I see a single tear force itself from his eye. I can only imagine the hot sting of that tiny drop. If I had to guess, I would say this is the first tear he's cried in forty years. My fear for his heart grows stronger as I watch the tear fall.
 

"I found him," his voice squeezes out through his tension when he finally breaks the thick silence.
 

I can only stare into his face to search for any crumb of insight. His jaw clenches more tightly as he works to find the words. More angry tears gather as he looks to the ceiling, now shaking with rage and pain.
 

"What did you do?" I ask carefully. He knows he can confide in me, but I'm not sure he can speak the words.

He shakes his head and closes his eyes. His mouth opens twice as though he wants to speak, but his throat won't release his voice.
 

"Callen?" With hesitation, I risk one more word to draw him out. "…
Bash?
"

His eyes flick down with pure anger behind his glare.

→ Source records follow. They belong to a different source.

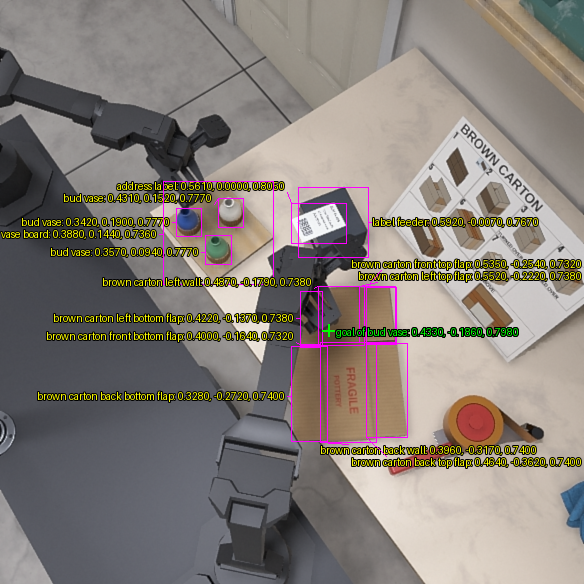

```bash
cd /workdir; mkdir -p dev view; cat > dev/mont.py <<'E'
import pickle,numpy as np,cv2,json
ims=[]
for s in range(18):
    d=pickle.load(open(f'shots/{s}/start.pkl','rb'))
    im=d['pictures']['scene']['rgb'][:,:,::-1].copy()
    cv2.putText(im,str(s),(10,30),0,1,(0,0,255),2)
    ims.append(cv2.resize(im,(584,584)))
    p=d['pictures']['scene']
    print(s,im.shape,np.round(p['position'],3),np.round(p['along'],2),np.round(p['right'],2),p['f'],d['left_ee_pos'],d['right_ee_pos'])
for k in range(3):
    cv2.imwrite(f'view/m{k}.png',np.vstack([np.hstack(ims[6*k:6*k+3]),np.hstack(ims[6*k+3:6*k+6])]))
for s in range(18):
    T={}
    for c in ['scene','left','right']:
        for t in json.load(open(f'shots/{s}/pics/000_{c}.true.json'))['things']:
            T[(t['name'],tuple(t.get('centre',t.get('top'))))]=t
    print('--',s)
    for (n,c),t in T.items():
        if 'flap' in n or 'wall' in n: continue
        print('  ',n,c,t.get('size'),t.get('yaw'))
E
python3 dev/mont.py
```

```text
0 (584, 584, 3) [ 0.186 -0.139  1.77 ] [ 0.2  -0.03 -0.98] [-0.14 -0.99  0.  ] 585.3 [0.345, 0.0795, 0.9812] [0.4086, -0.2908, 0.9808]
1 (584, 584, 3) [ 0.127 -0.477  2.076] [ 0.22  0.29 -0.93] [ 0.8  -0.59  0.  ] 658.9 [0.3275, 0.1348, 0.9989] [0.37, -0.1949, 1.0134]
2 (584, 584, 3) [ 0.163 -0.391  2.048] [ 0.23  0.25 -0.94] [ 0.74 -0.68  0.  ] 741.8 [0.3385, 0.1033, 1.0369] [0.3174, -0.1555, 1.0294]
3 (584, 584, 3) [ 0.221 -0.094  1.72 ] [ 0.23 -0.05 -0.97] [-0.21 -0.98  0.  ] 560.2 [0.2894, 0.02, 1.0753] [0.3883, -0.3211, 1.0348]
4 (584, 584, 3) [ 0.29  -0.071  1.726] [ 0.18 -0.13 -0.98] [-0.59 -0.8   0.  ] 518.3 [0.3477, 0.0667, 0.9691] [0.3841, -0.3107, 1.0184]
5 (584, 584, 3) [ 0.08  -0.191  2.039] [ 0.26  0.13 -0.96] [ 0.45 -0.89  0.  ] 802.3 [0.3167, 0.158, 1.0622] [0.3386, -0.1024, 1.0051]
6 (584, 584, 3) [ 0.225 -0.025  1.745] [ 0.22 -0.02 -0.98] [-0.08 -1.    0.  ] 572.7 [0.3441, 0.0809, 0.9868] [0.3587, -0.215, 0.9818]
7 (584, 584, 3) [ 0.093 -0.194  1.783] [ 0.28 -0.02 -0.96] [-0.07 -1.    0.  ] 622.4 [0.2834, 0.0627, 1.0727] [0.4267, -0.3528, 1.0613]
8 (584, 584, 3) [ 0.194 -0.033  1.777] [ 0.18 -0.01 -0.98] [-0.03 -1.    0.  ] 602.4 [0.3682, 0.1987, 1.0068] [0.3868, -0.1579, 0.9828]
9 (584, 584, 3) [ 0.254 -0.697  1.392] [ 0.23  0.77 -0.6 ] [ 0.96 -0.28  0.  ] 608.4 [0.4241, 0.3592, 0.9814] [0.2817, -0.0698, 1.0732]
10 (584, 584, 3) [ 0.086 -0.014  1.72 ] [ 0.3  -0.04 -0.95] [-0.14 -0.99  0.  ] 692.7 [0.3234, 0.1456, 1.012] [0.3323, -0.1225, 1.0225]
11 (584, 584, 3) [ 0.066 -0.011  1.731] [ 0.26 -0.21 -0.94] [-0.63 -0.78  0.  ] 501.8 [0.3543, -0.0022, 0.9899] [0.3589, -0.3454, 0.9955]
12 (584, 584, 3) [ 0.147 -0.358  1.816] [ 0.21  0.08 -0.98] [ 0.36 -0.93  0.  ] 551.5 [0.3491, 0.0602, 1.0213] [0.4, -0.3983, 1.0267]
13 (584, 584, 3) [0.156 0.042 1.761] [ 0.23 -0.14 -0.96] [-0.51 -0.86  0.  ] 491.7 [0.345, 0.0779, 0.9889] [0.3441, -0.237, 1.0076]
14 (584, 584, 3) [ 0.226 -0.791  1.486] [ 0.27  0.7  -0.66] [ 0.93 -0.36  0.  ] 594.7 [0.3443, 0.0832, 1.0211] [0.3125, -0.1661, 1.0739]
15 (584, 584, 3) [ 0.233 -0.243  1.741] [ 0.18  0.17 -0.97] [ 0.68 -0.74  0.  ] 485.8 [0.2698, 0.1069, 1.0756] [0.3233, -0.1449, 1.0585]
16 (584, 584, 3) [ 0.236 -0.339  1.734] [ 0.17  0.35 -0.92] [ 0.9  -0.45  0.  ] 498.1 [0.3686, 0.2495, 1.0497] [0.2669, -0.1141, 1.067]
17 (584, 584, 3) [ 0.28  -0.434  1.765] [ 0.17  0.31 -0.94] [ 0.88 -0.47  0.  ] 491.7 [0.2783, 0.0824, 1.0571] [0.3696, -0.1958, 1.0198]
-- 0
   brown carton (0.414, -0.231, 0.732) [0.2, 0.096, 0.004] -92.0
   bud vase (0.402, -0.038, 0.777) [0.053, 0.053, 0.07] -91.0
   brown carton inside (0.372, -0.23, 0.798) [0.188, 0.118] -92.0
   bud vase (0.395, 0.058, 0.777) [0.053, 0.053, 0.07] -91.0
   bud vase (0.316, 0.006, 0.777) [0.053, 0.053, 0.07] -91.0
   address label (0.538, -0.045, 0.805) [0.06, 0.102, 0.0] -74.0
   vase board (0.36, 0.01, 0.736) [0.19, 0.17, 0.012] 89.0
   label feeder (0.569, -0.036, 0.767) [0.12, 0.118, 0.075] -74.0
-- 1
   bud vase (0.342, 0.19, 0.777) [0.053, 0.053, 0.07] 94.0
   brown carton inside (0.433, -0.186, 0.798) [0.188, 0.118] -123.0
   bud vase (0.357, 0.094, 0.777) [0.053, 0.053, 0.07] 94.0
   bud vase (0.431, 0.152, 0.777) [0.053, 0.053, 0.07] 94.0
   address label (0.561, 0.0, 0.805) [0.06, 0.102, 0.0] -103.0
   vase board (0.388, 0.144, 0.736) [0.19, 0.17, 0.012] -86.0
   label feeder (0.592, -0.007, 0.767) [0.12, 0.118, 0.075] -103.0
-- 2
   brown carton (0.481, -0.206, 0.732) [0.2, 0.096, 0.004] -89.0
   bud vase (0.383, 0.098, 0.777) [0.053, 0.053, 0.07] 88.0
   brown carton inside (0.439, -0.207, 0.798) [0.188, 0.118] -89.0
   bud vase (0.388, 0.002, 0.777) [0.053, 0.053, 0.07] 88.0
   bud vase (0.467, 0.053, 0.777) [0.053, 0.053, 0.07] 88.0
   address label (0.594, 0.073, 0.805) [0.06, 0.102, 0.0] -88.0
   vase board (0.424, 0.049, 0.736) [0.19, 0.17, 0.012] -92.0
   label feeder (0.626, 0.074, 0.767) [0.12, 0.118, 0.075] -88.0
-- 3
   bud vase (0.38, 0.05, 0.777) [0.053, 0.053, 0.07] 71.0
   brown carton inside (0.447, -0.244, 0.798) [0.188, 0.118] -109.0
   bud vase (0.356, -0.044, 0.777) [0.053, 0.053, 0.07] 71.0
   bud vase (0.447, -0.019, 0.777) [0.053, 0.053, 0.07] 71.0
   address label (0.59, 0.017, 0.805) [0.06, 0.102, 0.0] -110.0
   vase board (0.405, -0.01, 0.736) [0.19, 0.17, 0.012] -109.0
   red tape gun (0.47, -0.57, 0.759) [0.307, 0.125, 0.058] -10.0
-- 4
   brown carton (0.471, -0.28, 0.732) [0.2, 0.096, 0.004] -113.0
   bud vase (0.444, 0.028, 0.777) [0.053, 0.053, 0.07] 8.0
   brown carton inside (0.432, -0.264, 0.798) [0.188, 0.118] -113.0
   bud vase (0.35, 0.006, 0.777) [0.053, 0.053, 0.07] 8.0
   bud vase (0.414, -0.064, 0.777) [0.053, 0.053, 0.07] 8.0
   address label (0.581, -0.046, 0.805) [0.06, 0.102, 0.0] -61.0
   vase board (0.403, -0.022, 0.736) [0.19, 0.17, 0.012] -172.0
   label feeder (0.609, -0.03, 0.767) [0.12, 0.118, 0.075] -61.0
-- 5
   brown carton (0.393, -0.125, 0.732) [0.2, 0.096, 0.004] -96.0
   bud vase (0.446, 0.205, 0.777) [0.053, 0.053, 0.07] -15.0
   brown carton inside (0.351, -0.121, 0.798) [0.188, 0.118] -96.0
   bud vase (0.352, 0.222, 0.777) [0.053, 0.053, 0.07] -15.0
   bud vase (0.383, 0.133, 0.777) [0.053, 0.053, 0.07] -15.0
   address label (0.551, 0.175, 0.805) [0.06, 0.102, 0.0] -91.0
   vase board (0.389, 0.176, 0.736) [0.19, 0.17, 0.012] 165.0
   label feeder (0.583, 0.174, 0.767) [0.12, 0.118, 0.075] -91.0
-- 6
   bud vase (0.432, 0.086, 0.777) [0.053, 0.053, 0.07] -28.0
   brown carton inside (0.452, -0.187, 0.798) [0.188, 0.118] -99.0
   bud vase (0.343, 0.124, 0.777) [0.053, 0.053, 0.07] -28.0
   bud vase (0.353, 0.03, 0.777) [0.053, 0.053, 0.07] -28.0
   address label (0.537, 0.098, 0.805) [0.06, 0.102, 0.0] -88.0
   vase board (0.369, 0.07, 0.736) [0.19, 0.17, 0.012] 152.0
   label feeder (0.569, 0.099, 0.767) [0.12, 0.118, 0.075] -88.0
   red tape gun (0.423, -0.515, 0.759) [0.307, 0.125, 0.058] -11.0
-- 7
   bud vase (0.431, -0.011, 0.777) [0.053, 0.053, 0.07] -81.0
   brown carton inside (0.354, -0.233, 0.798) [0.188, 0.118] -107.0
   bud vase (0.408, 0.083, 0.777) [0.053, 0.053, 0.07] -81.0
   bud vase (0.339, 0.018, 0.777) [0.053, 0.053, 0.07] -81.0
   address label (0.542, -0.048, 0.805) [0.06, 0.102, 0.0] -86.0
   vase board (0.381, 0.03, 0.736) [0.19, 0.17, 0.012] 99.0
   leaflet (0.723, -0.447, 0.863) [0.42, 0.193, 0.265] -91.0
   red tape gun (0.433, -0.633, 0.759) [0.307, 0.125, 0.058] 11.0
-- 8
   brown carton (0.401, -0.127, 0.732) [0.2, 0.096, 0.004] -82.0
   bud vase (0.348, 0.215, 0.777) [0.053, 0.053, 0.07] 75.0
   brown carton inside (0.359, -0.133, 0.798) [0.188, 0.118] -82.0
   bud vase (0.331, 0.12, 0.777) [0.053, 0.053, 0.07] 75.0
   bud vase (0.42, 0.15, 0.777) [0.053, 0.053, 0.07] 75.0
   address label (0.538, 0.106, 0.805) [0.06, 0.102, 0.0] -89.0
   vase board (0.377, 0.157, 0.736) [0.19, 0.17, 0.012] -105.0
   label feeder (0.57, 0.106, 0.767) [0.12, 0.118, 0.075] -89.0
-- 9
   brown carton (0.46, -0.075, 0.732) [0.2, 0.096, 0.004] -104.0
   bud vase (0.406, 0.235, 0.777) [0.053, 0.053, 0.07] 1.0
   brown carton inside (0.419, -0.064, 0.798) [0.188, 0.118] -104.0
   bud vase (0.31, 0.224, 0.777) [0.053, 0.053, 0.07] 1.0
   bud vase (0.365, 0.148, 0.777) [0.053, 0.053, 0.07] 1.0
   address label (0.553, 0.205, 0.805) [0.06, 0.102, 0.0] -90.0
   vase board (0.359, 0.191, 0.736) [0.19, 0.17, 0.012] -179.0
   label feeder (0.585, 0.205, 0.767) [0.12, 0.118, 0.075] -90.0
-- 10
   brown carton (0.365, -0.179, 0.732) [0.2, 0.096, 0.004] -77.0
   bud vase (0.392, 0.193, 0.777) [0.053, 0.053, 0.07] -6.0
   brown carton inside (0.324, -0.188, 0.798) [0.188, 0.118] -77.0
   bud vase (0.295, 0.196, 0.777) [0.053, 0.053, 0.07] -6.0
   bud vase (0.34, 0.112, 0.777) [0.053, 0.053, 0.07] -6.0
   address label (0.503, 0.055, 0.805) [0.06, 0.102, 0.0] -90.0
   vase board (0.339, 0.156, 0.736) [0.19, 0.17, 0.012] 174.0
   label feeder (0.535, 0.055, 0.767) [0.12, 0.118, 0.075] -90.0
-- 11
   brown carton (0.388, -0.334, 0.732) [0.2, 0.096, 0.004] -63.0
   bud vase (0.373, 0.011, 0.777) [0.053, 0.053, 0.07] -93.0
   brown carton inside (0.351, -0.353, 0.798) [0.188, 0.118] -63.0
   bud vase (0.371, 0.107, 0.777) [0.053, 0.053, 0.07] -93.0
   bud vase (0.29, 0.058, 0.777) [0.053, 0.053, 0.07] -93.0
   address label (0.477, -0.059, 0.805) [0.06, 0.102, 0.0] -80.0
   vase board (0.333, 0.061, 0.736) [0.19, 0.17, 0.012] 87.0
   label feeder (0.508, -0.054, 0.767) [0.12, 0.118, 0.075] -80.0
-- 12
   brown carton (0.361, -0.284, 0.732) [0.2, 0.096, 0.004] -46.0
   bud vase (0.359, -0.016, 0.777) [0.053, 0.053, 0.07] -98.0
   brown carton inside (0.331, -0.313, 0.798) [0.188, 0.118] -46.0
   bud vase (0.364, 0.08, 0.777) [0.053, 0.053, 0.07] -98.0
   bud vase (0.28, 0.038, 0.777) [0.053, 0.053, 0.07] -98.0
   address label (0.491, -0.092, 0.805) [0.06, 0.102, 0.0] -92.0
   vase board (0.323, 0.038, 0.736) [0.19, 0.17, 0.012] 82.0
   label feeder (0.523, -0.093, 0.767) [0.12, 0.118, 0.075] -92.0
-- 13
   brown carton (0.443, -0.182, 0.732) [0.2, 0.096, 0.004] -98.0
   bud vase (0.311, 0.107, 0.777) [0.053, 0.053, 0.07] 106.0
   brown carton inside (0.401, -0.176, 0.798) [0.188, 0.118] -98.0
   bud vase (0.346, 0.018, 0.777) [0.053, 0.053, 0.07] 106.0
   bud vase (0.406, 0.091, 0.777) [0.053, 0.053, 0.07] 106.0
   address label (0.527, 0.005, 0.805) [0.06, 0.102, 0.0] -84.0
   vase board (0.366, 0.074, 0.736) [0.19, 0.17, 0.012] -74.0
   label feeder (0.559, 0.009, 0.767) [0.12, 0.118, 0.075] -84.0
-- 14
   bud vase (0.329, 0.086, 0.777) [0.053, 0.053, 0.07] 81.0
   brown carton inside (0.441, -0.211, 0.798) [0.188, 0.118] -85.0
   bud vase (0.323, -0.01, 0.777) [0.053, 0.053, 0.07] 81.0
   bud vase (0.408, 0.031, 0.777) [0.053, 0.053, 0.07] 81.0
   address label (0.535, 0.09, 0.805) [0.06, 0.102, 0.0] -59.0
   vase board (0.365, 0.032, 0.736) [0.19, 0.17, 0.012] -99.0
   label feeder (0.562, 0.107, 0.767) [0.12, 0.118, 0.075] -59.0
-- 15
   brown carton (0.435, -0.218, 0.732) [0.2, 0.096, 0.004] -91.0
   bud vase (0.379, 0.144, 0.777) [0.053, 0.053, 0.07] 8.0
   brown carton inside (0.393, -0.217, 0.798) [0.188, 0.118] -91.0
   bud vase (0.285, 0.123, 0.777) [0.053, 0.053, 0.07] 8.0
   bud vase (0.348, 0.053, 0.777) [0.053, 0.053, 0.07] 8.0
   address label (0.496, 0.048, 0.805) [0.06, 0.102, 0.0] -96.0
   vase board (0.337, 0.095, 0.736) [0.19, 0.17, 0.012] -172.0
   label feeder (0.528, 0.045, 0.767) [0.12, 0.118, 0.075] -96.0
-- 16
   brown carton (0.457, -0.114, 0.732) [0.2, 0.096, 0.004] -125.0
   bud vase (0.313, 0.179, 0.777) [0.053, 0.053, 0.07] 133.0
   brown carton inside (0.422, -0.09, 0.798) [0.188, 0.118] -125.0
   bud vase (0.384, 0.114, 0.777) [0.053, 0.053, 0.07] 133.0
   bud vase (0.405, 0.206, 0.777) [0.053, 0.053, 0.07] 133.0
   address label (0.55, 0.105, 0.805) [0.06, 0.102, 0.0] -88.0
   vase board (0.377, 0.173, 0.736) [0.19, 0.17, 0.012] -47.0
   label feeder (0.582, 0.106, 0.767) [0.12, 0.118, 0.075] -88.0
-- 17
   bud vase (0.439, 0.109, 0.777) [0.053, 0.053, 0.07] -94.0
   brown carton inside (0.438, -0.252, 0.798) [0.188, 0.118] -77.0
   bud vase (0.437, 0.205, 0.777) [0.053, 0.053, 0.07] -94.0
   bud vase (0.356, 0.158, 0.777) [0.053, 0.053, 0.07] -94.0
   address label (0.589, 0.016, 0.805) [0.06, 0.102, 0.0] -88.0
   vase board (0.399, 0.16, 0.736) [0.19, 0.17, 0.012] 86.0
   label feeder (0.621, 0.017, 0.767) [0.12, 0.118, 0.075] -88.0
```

"Don't you dare," he seethes out loudly as he stands sharply and steps angrily back. "Don't fucking call me that!"

I retreat a step and stare at him, trying very hard not to be afraid of him. His rationality has taken leave completely, and I can't figure out his reaction. I've seen Mason use the name in simple, casual camaraderie.

Callen grips his head and paces angrily. I watch carefully, breathing deeply and working hard to navigate through the tension. I keep strong in spite of my fear.
 

With his back to me, he finally speaks one word. "Spades."

His business partner? Brother? Teammate?
That
Spades? The only
Spades
I know? The implication of his meaning hangs heavily between us.
 

"He killed her. Bennett hired him. And he killed her."

I've never heard a soul shatter before, but Callen's voice brought that ugly sound to my ears. I stand in stunned silence unable to process the reality. I can't imagine the betrayal. How could his brother do that to him?

How can Callen find any closure now? Spades stood beside him in war…saved his life. Spades, like Mason and Riggs, is closer than a brother to Callen.
Was
closer. A million unanswered questions float between us.